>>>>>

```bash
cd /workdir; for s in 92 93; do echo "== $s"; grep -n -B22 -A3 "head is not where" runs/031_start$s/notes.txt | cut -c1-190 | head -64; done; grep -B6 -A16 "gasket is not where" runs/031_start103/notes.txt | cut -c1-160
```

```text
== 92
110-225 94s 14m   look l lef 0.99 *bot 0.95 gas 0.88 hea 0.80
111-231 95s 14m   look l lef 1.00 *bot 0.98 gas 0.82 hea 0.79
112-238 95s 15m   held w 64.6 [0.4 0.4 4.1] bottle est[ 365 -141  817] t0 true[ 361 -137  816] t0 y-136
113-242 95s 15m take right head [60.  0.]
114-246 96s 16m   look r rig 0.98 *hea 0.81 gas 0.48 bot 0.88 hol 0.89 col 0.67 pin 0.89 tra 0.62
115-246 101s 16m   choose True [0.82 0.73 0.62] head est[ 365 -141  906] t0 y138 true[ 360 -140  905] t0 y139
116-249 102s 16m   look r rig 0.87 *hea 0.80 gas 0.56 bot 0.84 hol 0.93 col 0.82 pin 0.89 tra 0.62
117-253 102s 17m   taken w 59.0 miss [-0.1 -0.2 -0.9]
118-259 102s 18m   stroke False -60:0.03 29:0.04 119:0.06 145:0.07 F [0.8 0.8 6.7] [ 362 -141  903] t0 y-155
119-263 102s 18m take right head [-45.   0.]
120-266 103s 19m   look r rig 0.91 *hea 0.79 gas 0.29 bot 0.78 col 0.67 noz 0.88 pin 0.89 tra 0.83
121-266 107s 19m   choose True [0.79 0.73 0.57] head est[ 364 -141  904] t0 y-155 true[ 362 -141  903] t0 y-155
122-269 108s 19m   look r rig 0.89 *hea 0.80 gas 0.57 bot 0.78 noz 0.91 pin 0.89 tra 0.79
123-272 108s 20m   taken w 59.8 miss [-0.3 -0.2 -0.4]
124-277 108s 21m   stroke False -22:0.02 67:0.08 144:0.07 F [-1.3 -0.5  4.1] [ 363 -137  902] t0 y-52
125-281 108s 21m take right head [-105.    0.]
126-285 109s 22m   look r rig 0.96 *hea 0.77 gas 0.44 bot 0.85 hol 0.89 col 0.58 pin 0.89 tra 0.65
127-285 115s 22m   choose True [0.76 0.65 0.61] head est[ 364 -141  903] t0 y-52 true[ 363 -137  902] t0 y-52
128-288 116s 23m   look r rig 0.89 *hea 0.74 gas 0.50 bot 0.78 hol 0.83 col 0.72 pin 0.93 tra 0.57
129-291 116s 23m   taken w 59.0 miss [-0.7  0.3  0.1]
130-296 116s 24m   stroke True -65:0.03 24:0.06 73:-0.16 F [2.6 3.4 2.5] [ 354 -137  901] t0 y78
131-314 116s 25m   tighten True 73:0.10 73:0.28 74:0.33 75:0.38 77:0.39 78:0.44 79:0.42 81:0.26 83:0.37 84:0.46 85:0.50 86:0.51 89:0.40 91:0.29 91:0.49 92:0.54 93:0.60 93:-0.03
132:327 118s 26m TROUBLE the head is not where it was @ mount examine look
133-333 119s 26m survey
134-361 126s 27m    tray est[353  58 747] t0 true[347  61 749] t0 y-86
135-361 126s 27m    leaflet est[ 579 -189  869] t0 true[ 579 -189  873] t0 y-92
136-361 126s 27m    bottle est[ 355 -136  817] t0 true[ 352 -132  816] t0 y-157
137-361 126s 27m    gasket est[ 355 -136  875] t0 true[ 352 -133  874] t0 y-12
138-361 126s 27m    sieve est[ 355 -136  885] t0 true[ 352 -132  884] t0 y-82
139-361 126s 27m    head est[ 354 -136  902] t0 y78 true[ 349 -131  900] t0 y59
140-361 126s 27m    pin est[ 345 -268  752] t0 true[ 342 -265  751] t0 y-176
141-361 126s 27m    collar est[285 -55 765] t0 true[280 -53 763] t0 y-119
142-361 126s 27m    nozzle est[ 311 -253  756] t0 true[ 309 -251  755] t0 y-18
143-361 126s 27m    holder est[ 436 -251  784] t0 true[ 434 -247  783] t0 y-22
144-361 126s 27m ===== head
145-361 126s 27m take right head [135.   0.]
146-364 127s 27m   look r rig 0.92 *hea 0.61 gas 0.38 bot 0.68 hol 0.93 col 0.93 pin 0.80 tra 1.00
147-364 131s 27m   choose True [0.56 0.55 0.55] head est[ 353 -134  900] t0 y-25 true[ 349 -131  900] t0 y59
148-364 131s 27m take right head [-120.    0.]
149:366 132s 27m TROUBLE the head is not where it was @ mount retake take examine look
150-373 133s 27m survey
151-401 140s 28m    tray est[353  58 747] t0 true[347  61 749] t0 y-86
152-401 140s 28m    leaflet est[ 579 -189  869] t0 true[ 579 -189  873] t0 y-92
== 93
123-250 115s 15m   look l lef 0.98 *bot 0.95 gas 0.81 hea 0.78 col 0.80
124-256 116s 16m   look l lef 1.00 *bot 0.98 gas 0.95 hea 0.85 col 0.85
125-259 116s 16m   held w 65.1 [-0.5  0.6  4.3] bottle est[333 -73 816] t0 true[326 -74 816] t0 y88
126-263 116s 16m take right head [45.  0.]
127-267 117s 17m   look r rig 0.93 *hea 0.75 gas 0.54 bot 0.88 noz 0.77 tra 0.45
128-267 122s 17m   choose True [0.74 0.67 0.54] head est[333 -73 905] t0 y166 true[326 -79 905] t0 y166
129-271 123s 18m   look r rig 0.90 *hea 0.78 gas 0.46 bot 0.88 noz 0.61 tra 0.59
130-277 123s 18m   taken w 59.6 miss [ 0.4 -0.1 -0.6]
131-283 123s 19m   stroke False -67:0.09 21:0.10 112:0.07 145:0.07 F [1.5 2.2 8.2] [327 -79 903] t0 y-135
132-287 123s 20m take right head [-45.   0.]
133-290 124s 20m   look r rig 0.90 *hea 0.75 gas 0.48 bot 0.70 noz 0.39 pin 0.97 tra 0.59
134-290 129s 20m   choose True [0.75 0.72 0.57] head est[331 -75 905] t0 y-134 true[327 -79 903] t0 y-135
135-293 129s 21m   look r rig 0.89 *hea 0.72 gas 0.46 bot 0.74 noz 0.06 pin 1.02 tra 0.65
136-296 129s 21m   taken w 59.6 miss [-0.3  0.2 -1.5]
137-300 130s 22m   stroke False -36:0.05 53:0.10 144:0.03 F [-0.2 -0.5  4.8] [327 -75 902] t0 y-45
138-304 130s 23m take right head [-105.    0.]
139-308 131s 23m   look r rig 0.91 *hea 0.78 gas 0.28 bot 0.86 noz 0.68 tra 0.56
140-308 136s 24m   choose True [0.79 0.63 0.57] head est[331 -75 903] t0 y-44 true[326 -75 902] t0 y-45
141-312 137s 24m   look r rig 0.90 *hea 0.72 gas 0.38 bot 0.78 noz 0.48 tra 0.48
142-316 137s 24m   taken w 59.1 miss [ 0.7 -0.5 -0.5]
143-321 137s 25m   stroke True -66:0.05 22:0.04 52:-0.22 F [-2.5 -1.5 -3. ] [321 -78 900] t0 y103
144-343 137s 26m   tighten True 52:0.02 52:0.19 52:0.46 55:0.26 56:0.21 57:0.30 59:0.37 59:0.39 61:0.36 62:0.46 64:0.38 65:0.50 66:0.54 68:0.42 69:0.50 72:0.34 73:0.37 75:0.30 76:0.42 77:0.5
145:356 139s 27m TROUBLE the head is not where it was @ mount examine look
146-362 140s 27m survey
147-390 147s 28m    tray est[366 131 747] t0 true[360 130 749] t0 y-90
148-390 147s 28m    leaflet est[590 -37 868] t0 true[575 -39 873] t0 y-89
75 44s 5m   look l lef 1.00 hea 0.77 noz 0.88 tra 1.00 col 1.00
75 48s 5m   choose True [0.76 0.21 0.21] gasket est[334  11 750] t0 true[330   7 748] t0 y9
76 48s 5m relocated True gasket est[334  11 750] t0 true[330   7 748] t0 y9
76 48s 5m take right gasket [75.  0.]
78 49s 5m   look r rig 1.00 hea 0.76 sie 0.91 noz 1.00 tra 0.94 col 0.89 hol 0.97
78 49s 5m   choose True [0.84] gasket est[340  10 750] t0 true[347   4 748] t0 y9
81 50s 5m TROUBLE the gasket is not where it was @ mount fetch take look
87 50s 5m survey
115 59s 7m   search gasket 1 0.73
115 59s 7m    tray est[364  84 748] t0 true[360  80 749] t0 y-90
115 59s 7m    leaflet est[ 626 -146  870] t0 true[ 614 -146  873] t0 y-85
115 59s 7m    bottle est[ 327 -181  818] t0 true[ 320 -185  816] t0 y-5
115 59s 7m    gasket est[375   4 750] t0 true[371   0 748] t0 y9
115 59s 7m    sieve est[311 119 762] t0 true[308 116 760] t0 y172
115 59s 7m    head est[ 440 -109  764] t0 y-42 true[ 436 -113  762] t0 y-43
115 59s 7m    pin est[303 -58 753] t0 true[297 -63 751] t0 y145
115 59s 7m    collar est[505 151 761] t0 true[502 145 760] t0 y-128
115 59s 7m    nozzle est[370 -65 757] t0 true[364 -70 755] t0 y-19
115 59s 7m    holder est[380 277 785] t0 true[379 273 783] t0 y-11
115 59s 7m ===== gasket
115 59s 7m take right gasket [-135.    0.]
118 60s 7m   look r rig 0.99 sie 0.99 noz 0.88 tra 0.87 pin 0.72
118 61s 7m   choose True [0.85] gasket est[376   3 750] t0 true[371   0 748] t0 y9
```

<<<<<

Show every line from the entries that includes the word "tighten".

131-314 116s 25m   tighten True 73:0.10 73:0.28 74:0.33 75:0.38 77:0.39 78:0.44 79:0.42 81:0.26 83:0.37 84:0.46 85:0.50 86:0.51 89:0.40 91:0.29 91:0.49 92:0.54 93:0.60 93:-0.03
144-343 137s 26m   tighten True 52:0.02 52:0.19 52:0.46 55:0.26 56:0.21 57:0.30 59:0.37 59:0.39 61:0.36 62:0.46 64:0.38 65:0.50 66:0.54 68:0.42 69:0.50 72:0.34 73:0.37 75:0.30 76:0.42 77:0.5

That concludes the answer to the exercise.